Each day will bring alarming headlines, and self-care is imperative. If you’re not OK, you won’t be able to help others.

Move away from numbness & denial

I felt numb in the weeks after the election. I was trying to protect my emotions, so I avoided processing my pain.  Numbness is a form of denial.

I was in mild denial before the election (I didn’t think Tr*mp could win), and many of us still are. The human capacity for denial is so strong that I suspect it may be rooted, ironically, in a survival instinct. Perhaps we lock away our fear of death so effectively that we have a talent for not seeing what’s in front of us.

So every plan and action must take denial into account. No matter who was “right,” we were all wrong—because we could not prevent the election of Trump.

We have to fix what went wrong. We have to be awake to fight.

Stop looking for heroes and heroines 

This last election should have taught us the vast limitations of our elected officials—they can’t do it alone. Heroic moments have emerged from congresspeople like John Lewis and Maxine Waters, and yet more will emerge in the next few months and years. But we cannot rely upon them.

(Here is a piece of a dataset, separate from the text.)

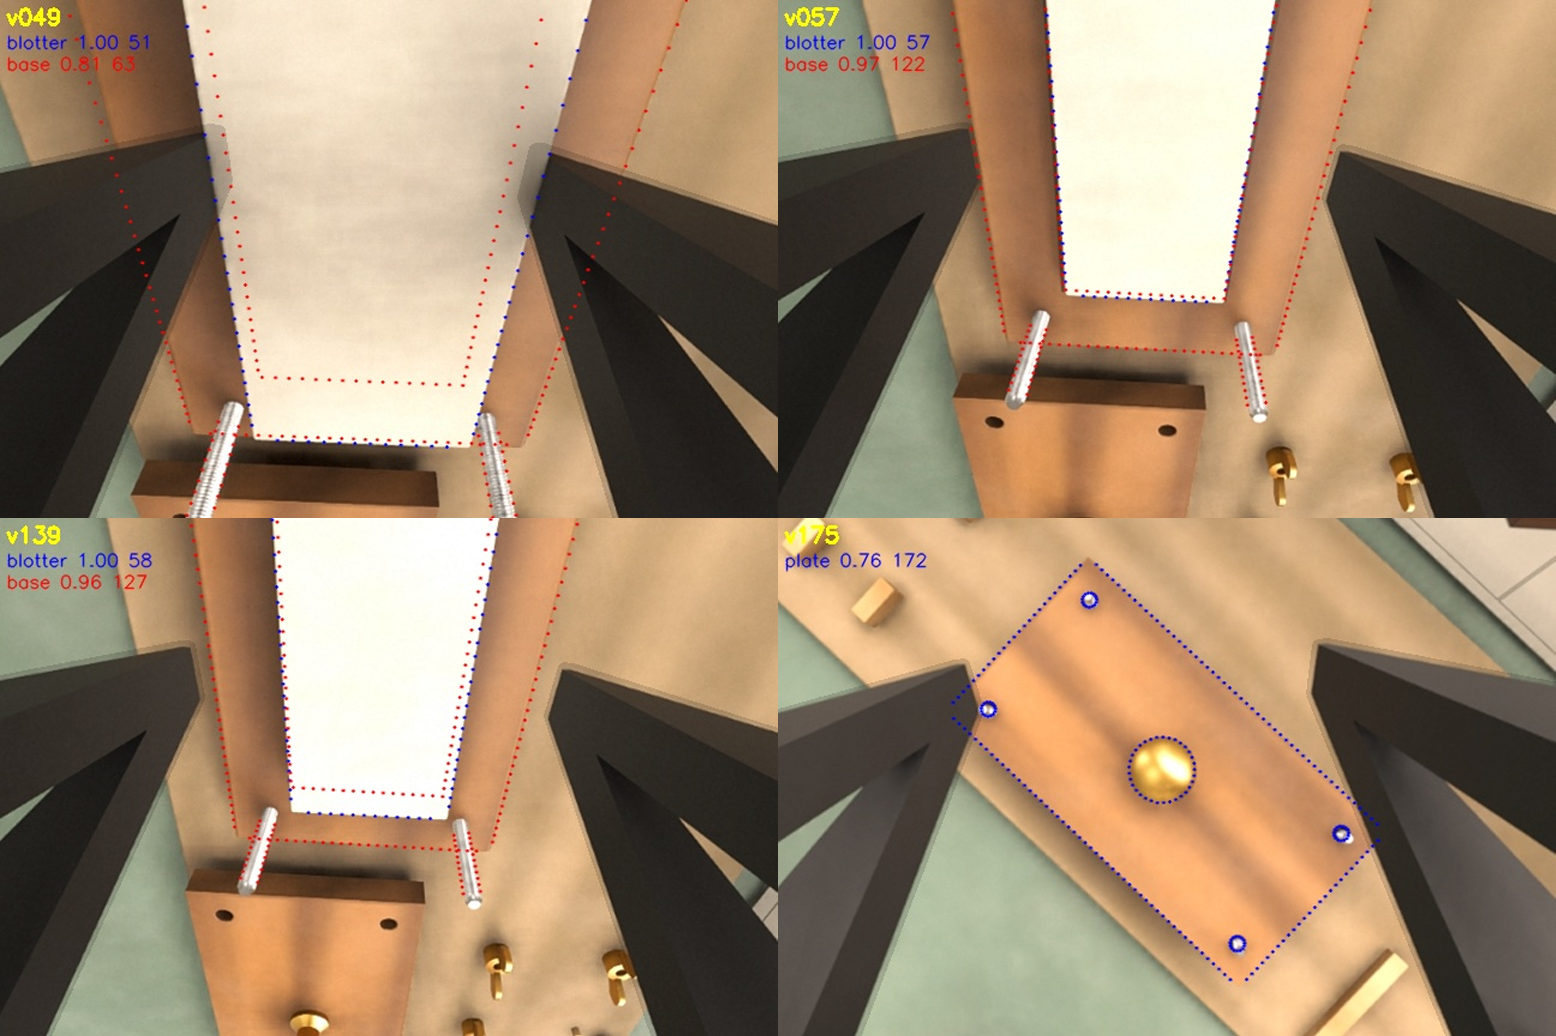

Meaningful resistance is up to us, the People.

In Parable of the Sower, Lauren Olamina is a mere teenager, but she cannot rely on the adults for her safety, including her own father (who is in denial)—she relies upon herself. Likewise, my parents and many of the activists from the Civil Rights Movement of the 1960s were very young, like the young South African youth who helped bring down apartheid. Liberation movements are led by youth, not by the established Powers That Be.

WE are the heroes and heroines who will make the difference. Today not only marked a tragic inauguration—but large protests in Washington, D.C. and sister marches scheduled around the nation tomorrow. A portion of today’s otherwise peaceful protests in Washington grew violent, according to the Washington Post, and protesters were sprayed with pepper spray, with 100 arrests. (Although I want to learn more; Tr*mp’s team has a history of staging resistance.) My mother’s civil rights generation believed—and I agree—that protest is most effective when it’s nonviolent.

But just because you are nonviolent does not mean police will treat you nonviolently. Even reporters have been manhandled and arrested in Ferguson and Standing Rock, so always attend a protest with one or more friends. The American Civil Liberties Union also has a free app you can download to send video from your phone directly to the ACLU if you see a questionable police encounter.

Exercise common sense at a protest the way you should on social media.

But we must march—and actions beyond marches.

We are the heroes and heroines of this story.

Choose your spot and defend it 

So much is happening so quickly that it’s difficult to decide where to begin, which leads to hopelessness and paralysis. I’m trying to find the places that need me most. Where will children be most harmed? Who is under the greatest threat of injury or death? How can I take daily actions even if they are small? I’m also working to have an impact on issues like juvenile justice and mass incarceration, as I did pre-election.

Social media is a start, especially for people new to activism. I have scores of new Twitter followers (I can tell they’re new because they don’t have profile photos yet, still using “Egg” avatars) who were probably drawn to Twitter because Tr*mp uses it.  Social media is a great way to spread information (actual news), rally allies, find family and tribe, seek humor or comfort, and sharpen your messaging.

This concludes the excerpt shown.